Secrets of a Brighter Workplace


Tips on how to understand, recruit and keep the best people for your business


Staying sane in the crazy world of recruitment

'Are you mad?'

crazy world of recruitment

Sometimes, in recruitment, it can feel like you’re the only sane person in a world gone mad.

Why, you wonder, would someone who sent a really strong, well-put together application then not show up for their interview? Why would someone with no work experience apply for a technical manager role? Why do you get calls from people asking when the application deadline is when it’s spelt out clearly in the advert?

You’re not alone.

The thing is, recruitment is all about dealing with human beings. And sometimes human beings behave in weird, perplexing and even self-sabotaging ways.

Here are 8 examples of what might seem like crazy behaviour but which are, in my experience, quite normal for recruiters to encounter.

When it comes to recruitment, it’s perfectly normal …

1. to get a lot of (stupid) questions from potential applicants

Even if the information you’ve provided – to your agency, on your website, in the job description – couldn’t be clearer, you’ll still have people with questions.

A client of mine had someone ask them what their address was – despite it being clearly shown on their website. Possibly around a third of candidates do little or no research when applying.

My advice: be prepared. Do you need to identify a member of the team who can field these enquiries?

2. for applicants to simply disappear from the process

We’ve all been there. You receive a good quality application and are keen to interview the applicant. But however hard you try and contact them they can’t be reached.

My advice: don’t take it personally. Sometimes people just sift themselves out of the process before you get the chance to talk to them. Try three times by email and phone, and if you still haven’t got through, give them up for lost.

3. to receive applications from people who are completely unsuitable

Excited by the volume of applications you’ve received? Then disappointed when you realise how poor the quality is? It is, I’m afraid, the way things are these days. People have to apply for jobs in order to receive jobseekers allowance and that might mean applying for jobs they haven’t got a hope of getting.

My advice: the only thing you can do is make sure your job description is as accurate as possible and maybe consider some form of online sifting tool that will reject unsuitable candidates before CV stage.

4. for people to fail to turn up for interview

It can be shocking when people don’t show up for their interview. But there are a myriad of reasons why they might have changed their mind about the role. They might have done more research now they’ve been invited for an interview and realised it’s not what they’re looking for. They might have got another job offer. They might have decided to stay where they are.
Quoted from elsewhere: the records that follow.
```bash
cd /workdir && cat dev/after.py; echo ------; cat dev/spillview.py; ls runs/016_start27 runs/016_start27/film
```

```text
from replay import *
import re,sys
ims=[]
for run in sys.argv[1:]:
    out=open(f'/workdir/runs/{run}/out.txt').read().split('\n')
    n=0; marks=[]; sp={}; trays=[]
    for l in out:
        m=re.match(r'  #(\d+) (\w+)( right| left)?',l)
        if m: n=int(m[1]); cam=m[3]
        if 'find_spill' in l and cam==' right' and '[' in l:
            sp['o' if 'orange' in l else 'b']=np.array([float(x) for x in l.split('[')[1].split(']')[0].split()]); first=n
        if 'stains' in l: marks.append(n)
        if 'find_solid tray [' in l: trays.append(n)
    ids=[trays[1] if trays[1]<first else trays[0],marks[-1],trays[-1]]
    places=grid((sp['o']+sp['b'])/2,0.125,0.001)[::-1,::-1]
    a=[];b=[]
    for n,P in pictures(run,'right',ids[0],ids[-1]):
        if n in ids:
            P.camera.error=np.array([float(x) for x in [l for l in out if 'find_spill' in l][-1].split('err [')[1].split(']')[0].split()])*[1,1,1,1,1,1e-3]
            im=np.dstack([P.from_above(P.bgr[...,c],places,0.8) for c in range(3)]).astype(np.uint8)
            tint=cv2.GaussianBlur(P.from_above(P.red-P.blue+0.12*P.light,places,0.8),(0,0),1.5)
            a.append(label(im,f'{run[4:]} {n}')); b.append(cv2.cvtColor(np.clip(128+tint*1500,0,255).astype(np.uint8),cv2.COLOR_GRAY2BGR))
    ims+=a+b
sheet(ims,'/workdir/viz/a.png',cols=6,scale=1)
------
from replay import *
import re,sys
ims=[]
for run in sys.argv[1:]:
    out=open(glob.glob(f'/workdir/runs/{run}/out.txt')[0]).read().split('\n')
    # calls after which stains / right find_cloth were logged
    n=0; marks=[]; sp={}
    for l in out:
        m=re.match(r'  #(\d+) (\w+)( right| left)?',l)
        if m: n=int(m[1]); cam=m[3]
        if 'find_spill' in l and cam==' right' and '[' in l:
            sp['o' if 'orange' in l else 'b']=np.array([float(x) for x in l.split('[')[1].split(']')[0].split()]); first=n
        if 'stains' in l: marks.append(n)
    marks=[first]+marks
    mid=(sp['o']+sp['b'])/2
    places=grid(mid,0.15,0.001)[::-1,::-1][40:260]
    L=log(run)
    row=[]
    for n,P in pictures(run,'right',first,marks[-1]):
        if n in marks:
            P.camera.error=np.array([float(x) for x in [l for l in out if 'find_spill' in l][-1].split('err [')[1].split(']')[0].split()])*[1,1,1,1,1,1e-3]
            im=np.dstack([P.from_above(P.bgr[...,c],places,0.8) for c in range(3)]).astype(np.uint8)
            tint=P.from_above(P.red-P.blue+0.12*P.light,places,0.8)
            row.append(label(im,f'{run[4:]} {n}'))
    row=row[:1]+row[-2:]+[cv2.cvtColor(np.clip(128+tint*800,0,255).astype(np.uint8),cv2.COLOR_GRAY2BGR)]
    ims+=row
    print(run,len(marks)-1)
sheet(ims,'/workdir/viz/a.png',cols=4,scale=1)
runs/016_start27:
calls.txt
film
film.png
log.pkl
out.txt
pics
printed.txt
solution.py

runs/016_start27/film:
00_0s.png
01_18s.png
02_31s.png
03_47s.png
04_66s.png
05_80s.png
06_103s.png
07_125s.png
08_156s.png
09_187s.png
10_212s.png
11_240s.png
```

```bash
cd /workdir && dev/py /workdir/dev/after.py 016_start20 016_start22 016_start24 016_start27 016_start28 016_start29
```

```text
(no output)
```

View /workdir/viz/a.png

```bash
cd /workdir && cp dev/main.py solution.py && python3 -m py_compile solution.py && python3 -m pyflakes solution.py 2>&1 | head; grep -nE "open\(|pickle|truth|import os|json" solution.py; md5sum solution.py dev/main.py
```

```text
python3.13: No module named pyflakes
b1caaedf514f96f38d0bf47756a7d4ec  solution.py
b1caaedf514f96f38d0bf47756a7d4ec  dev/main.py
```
My advice: plan for it. Recognise you’ll have dropouts when working out how many interviews you need to do.

5. for candidates to apply to multiple jobs at the same time

Ever had a candidate ask ‘which company are you?’? Sometimes candidates have applied to so many jobs they’ve forgotten which is which! Understandable if you’re actively job-hunting.

My advice: make it very clear on any communications to candidates who you are and what the job is.

6. for candidates to complain about how they’ve been dealt with during the recruitment process

Every so often it’s normal to get a complaint from a candidate. (If it’s a frequent occurrence there may be a real issue with your process that needs investigating.) Candidates take the process very personally. So if they feel hard done by in any way they may complain.

My advice: make sure your recruitment process is structured and fair and provide feedback. And take care around areas of potential discrimination.

7. for your ideal candidate not to accept the job offer

You’ve found your perfect employee – but they don’t want you. In my experience, around one in five offers are rejected by the candidate.

My advice: consider whether you gave them enough to make an informed decision prior to interview. And don’t reject other candidates until you’ve had a firm acceptance from your first choice.

8. for candidates to ask for feedback

It’s understandable that after taking the time and effort to apply for a job, candidates want to know why they weren’t successful – to help them do better next time.

My advice: be clear about how you’re going to go about it beforehand. Be upfront so people know what to expect in terms of feedback.


Sometimes it feels like people don’t behave in very logical ways but with a bit of understanding, pre-planning and zen-like calm we can work through the weirdness and get the result we want.

What bizarre behaviour have you had to deal with when recruiting? I’d love to know.